The lapse process consists of a series of internal and external events, identified and analyzed in the process of therapy. Therapy focuses on providing the individual the necessary skills to prevent a lapse from escalating into a relapse31. His therapist identified strategies to enhance his motivation, to help him engage in therapy, deal with craving, reducing social anxiety, assertiveness and beliefs and positive expectancies about alcohol use, and confidence or sense of self-efficacy in remaining abstinent. The wife was involved in therapy, to support his abstinence and help him engage in alternate activities. Rajiv’s problem is an illustration of how various psychological, environmental and situational factors are involved in the acquisition and maintenance of substance use. In a 2013 Cochrane review which also discussed regarding relapse prevention in smokers the authors concluded that there is insufficient evidence to support the use of any specific behavioural intervention to help smokers who have successfully quit for a short time to avoid relapse.

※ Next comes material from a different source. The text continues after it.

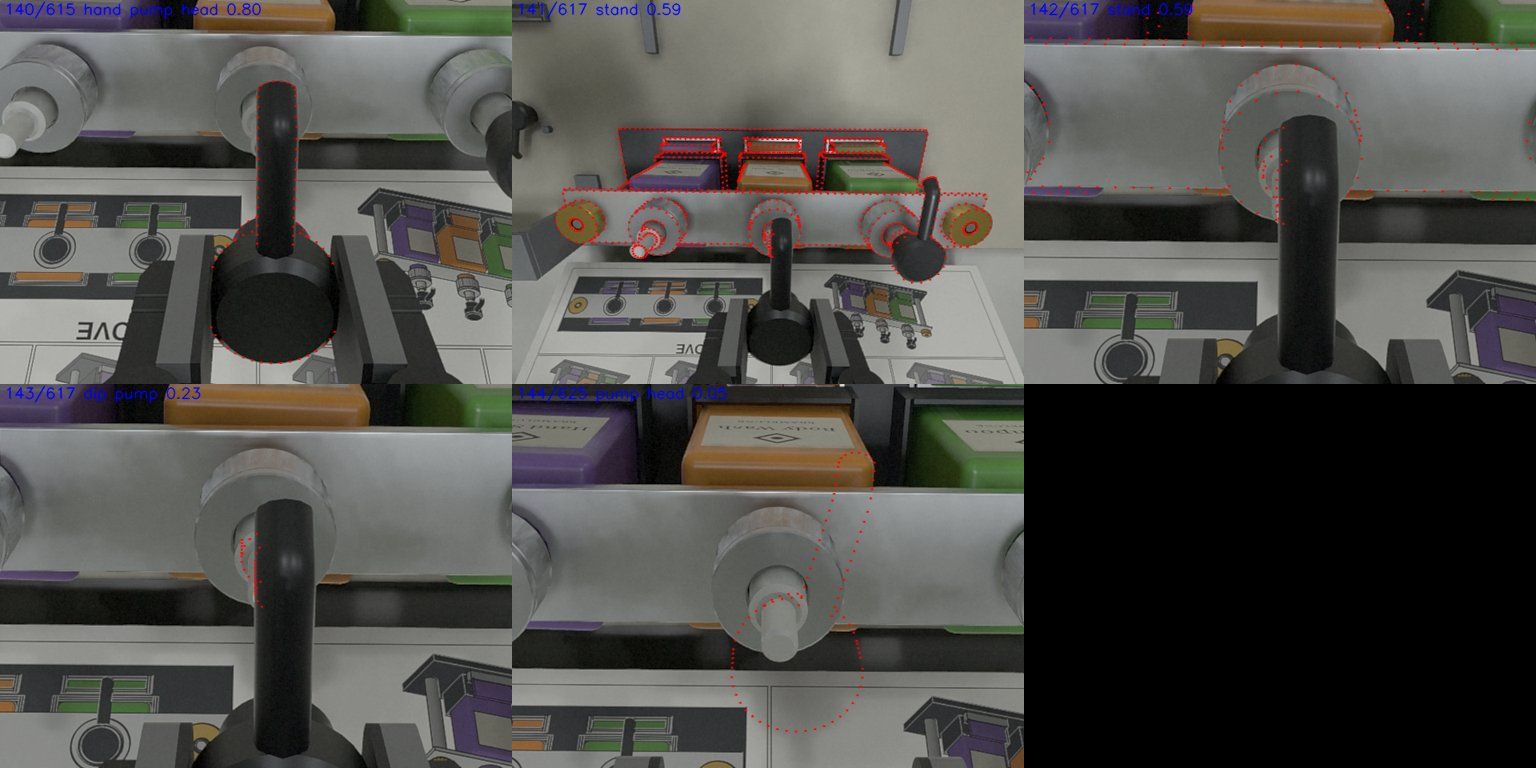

Critical for craving and relapse is the process of associative learning, whereby environmental stimuli repeatedly paired with drug consumption acquire incentive-motivational value, evoking expectation of drug availability and memories of past drug euphoria15. Approach coping may involve attempts to accept, confront, or reframe as a means of coping, whereas avoidance coping may include distraction from cues or engaging in other activities. Approach oriented participants may see themselves as more responsible for their actions, including lapse, while avoidance-based coping may focus more on their environment than on their own actions14. Data on age, gender, ethnicity, education, and income were collected, as were measures of daily smoking rate, number of past quit attempts, and the Fagerstrom Test for Nicotine Dependence (FTND; Heatherton, Kozlowski, Frecker & Fagerstrom, 1991).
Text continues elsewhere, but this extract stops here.